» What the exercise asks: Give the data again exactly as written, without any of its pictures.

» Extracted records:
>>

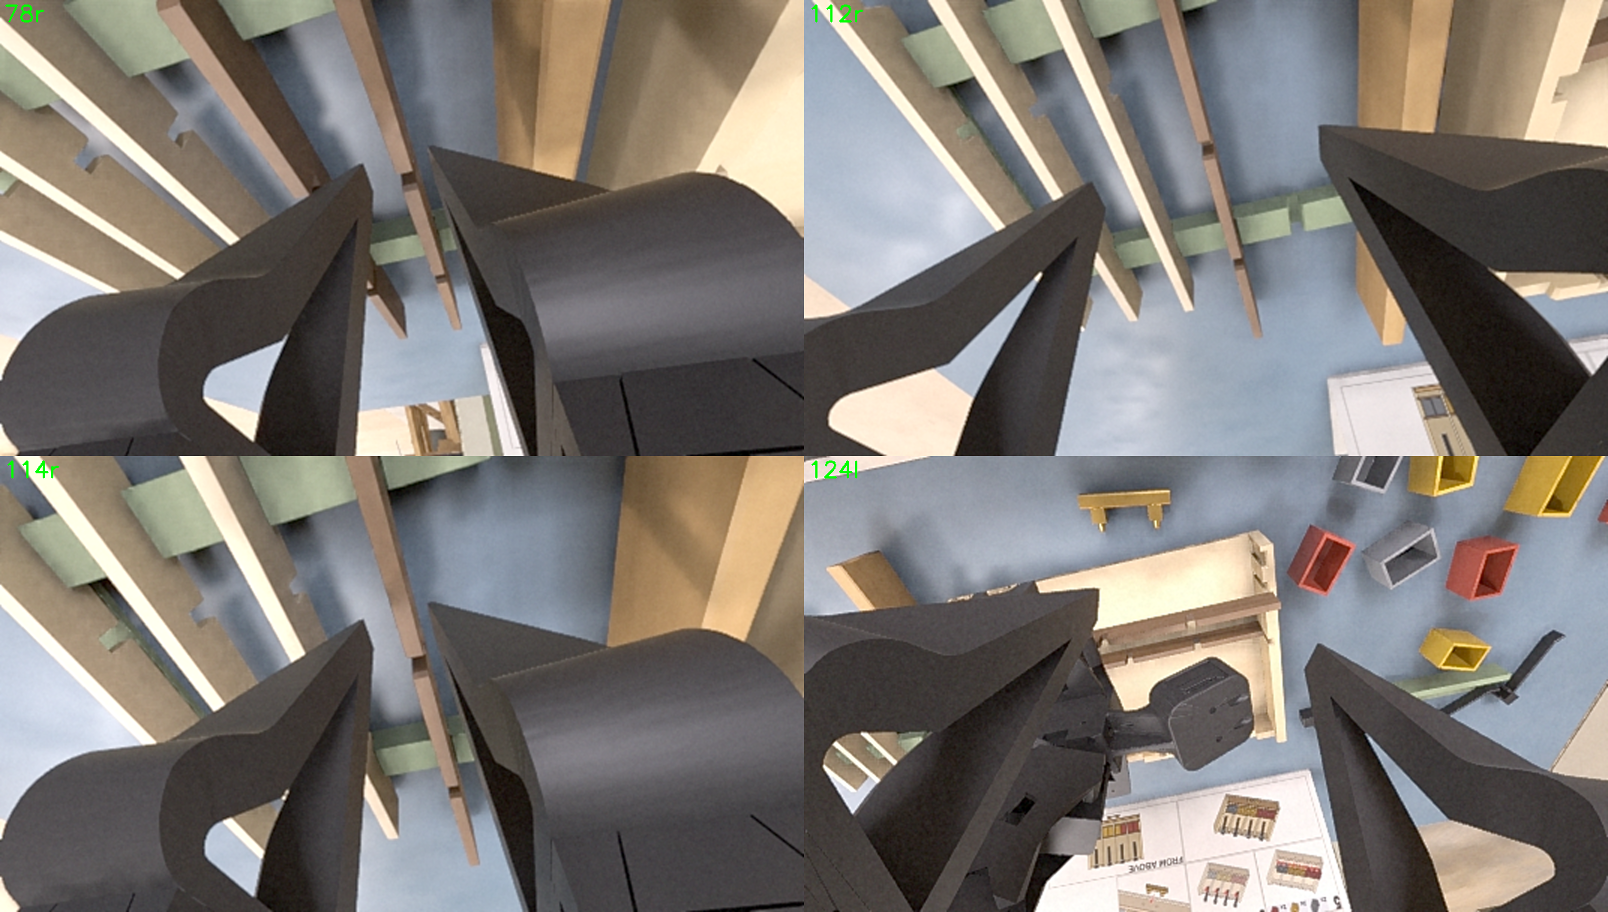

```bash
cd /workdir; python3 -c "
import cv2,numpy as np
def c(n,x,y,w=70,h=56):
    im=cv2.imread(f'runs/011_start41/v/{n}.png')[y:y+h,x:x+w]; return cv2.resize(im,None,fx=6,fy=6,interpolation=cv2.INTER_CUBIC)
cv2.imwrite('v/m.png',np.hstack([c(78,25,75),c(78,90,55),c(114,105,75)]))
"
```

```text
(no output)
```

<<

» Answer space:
```bash
cd /workdir; python3 -c "
import cv2,numpy as np
def c(n,x,y,w=70,h=56):
    im=cv2.imread(f'runs/011_start41/v/{n}.png')[y:y+h,x:x+w]; return cv2.resize(im,None,fx=6,fy=6,interpolation=cv2.INTER_CUBIC)
cv2.imwrite('v/m.png',np.hstack([c(78,25,75),c(78,90,55),c(114,105,75)]))
"
```

```text
(no output)
```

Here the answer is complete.